WOW Fee Perez inspects .30-cal. cartridges at Remington Arms Company's Bridgeport, Conn., plant alongside a pinup of her husband, Melburn H. Perez (S/N 34055881), who was serving overseas at the time.


Genevieve Slefanit, an employee at Springfield Armory, inspects an M1 Garand on Feb. 25, 1942. Springfield employed a large number of female workers during the war and many of them were involved in production of the M1 rifle. Thousands of those M1s were ultimately carried in combat in Normandy. (National Archives and Records Administration/U.S. Army Signal Corps 111-SC-639011)


Nurses from the U.S. 1st Army’s 13th Field Hospital eating field rations in Colleville-sur-Mer just inland from Omaha Beach on June 15, 1944. (National Archives and Records Administration/U.S. Army Signal Corps)

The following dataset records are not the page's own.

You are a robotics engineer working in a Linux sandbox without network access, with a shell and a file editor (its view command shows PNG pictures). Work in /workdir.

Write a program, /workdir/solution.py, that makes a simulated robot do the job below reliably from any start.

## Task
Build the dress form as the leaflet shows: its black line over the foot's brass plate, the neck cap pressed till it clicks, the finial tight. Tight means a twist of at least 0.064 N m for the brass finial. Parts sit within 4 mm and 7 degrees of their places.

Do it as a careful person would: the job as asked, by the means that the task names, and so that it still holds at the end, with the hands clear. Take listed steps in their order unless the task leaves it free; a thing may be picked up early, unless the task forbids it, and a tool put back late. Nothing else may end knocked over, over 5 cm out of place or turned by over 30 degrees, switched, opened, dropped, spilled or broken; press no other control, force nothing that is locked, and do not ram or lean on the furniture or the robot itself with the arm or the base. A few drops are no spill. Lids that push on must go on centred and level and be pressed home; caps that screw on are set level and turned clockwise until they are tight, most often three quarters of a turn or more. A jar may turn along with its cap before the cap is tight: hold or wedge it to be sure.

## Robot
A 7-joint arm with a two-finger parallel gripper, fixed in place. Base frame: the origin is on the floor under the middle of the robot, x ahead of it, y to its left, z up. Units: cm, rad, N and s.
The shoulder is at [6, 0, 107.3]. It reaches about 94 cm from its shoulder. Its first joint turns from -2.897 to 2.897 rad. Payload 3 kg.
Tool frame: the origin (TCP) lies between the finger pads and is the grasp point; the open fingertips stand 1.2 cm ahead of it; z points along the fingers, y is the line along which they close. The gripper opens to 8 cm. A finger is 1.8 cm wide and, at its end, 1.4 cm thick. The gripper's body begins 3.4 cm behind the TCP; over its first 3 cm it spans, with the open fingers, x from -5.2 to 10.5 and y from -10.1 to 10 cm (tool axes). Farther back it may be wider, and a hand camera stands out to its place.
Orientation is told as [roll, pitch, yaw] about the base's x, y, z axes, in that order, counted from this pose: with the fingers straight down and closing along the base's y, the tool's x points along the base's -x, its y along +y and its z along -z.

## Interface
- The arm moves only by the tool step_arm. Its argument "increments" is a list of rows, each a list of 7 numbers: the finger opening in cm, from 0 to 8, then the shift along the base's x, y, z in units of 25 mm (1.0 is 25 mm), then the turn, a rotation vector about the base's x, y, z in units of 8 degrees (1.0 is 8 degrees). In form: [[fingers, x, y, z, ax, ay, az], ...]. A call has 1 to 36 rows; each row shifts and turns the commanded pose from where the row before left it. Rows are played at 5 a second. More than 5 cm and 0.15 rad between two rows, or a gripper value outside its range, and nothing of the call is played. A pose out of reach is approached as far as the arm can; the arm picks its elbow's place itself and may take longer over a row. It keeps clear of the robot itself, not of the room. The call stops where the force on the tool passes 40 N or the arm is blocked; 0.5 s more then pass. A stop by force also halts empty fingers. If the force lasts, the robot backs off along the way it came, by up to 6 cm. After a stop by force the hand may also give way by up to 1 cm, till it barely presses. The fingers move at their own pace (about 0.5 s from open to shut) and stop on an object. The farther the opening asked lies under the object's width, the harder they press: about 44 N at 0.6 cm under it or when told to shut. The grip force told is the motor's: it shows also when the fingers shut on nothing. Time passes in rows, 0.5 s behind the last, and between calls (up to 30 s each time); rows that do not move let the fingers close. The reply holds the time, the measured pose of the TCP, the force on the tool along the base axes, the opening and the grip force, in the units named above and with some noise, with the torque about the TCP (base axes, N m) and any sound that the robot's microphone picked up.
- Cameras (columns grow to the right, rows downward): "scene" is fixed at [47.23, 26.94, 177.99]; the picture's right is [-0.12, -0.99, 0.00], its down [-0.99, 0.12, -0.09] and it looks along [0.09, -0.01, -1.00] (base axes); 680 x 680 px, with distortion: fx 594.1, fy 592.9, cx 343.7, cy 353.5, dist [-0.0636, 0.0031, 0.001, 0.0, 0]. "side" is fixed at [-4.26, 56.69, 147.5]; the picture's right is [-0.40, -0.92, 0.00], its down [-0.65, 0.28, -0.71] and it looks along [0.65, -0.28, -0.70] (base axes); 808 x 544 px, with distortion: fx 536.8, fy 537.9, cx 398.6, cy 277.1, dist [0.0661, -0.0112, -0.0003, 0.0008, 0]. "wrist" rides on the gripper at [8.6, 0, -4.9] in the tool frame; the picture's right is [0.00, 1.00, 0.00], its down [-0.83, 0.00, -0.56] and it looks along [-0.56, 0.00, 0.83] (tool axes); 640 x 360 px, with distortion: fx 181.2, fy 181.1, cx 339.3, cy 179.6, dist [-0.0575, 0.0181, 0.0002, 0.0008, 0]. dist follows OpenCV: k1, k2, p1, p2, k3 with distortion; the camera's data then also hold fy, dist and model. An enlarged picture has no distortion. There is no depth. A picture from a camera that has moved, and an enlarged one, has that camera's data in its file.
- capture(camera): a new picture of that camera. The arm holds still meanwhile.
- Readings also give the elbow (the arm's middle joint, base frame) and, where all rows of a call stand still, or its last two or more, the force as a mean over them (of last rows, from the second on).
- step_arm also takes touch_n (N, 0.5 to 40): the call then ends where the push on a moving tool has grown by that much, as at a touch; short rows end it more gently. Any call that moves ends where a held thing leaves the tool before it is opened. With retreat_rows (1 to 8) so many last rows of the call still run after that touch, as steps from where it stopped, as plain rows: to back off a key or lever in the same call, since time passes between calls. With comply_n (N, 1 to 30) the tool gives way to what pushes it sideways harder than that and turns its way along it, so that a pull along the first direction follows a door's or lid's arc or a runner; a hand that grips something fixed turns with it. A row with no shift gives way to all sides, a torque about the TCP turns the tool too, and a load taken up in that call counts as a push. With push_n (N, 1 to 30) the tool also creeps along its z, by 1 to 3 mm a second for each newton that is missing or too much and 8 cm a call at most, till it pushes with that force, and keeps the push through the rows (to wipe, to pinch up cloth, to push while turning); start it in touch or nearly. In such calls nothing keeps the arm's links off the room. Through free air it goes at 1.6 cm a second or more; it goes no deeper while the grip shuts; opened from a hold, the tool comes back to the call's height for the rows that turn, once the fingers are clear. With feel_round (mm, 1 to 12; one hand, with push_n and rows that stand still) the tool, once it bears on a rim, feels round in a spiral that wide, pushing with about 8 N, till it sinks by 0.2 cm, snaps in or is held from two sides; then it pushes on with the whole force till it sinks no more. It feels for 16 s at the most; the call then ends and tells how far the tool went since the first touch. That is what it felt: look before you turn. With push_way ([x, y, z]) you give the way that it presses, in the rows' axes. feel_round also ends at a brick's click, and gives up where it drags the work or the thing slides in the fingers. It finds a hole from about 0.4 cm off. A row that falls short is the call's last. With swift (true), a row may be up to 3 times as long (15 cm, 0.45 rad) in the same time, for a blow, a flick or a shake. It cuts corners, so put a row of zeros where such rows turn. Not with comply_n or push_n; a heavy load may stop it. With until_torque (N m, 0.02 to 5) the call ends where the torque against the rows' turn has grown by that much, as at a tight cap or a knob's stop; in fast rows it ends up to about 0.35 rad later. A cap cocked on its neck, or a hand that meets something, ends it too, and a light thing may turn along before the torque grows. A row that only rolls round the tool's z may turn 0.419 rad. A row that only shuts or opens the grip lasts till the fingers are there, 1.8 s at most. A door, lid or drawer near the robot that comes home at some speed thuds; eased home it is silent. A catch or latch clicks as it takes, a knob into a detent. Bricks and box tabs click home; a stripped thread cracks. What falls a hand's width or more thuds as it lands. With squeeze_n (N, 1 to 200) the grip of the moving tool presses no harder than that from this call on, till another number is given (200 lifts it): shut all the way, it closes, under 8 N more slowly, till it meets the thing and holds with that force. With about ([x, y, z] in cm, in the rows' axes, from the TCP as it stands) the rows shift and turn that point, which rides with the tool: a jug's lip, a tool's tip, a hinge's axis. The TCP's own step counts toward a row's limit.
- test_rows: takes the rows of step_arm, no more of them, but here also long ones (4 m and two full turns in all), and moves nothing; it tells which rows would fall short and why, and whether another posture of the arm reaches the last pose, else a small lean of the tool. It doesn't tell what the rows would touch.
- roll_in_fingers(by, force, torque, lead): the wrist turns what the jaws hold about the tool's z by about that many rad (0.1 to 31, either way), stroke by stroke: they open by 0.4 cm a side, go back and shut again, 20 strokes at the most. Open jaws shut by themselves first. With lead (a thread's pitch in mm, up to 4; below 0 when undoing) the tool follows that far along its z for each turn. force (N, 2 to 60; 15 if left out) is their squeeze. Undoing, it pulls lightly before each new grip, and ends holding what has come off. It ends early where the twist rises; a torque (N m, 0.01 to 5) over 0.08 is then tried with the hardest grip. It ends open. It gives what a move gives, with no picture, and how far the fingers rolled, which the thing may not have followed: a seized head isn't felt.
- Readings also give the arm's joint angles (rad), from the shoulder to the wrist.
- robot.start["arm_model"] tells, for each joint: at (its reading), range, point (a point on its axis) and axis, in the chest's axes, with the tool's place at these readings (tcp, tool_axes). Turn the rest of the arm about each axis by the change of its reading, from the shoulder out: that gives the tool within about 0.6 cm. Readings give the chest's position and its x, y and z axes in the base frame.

Nurses from the U.S. 1st Army’s 13th Field Hospital cleaning up after chow in Colleville-sur-Mer just inland from Omaha Beach on June 15, 1944. (National Archives and Records Administration/U.S. Army Signal Corps)


Three soldiers from the Women's Army Corps decorate the grave of a fallen soldier at the temporary American Cemetery at La Cambe just south of Omaha Beach in July 1944. This was one of the many temporary cemeteries created in Normandy during the campaign.